HELENA – Walter Schweitzer, brother of Gov. Brian Schweitzer, has joined Sen. Hillary Rodham Clinton’s campaign as a senior adviser in Montana.
Walter Schweitzer will serve as a paid consultant to Clinton in Montana, home to the nation’s last primary on June 3. As the race for the Democratic nomination stretches into the spring, the candidates have been working to establish their campaigns in Montana.
Both Clinton and Sen. Barack Obama have been seeking endorsements and organizing supporters in recent weeks. Among the biggest prize being sought are the endorsements of the state’s superdelegates, who have largely decided to wait until after the primary to make a decision.
Gov. Brian Schweitzer is one such superdelegate.
On Thursday, the governor said his brother’s decision to join the Clinton campaign would not influence his superdelegate vote.
“I said I am going to wait until Montana speaks,” the governor said in a telephone interview.
Walter Schweitzer did not return a call seeking comment.
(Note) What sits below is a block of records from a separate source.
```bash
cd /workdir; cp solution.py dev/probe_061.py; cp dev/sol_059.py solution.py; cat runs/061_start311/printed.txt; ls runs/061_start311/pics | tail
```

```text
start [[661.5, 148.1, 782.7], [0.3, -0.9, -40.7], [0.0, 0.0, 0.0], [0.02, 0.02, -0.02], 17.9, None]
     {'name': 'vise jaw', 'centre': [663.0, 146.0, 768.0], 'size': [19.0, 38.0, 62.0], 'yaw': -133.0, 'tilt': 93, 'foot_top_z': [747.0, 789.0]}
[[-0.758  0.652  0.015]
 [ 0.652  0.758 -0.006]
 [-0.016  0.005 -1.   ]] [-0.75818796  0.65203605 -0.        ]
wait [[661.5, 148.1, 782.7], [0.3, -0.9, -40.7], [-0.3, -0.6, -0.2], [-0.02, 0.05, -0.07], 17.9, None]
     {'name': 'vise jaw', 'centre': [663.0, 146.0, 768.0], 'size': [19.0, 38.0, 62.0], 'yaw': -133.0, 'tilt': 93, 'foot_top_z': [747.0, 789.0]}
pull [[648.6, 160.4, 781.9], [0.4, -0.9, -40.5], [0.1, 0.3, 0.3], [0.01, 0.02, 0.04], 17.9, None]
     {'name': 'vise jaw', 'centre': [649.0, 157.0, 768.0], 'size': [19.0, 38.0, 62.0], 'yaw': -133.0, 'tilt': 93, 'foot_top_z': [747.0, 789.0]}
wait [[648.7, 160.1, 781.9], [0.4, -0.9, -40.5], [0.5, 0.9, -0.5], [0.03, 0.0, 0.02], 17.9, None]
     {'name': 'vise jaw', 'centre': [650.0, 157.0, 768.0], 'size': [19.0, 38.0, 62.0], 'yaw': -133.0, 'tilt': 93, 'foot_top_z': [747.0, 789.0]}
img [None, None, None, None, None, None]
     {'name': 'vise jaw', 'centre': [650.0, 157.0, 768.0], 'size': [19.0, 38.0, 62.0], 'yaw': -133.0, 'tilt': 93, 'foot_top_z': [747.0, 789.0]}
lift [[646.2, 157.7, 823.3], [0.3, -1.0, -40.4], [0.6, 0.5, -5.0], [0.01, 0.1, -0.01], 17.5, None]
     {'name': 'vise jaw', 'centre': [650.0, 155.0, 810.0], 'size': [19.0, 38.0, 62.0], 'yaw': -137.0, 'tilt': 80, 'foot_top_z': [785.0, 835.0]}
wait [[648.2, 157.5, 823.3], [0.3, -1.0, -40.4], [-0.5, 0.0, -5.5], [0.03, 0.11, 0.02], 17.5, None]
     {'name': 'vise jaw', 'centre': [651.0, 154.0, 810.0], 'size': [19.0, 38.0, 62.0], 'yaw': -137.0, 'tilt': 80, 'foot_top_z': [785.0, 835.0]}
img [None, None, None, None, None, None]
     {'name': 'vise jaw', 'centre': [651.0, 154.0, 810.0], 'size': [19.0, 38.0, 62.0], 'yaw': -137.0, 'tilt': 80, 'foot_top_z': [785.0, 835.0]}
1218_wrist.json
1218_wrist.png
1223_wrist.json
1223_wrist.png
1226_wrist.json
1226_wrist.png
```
In a statement by the Clinton campaign, Walter Schweitzer was touted as a third-generation Montana farmer and rancher who has worked as an agriculture consultant and volunteered on campaigns, including his brother’s successful bid in 2004.
“It’s important to Montana that Hillary Clinton be elected President,” Walter Schweitzer said in the statement. “I know she can turn our economy around and get us out of the Iraq war.”
At stake in the Montana primary are 17 delegates to the party’s national convention in August. Although each candidate is looking to win as many states as possible, it appears the nominee may be decided by the superdelegates — some 800 elected officials and party leaders.
Clinton leads in superdelegate endorsements, 259-235, according to the latest tally by the AP. However, Obama has been eating away at her lead for much of the past two months, picking up a majority of superdelegate endorsements since Super Tuesday.
In Montana, superdelegates include U.S. Sens. Max Baucus and Jon Tester, who have both declined to endorse a candidate until after the primary.
With just over a month to go, Obama and Clinton have been looking to build their Montana organizations. Obama has opened several offices, while Clinton has hired a number of veteran state political operatives.
Also Thursday, the Clinton campaign announced Lena Belcourt will serve as its American Indian affairs coordinator and Kate Downen as communications director.
Belcourt, a member of the Chippewa Cree Tribe, has worked as a health policy analyst and political consultant, and previously worked as a policy adviser to the governor.
Downen previously worked on Tester’s 2006 Senate campaign in which Tester defeated Republican incumbent Conrad Burns.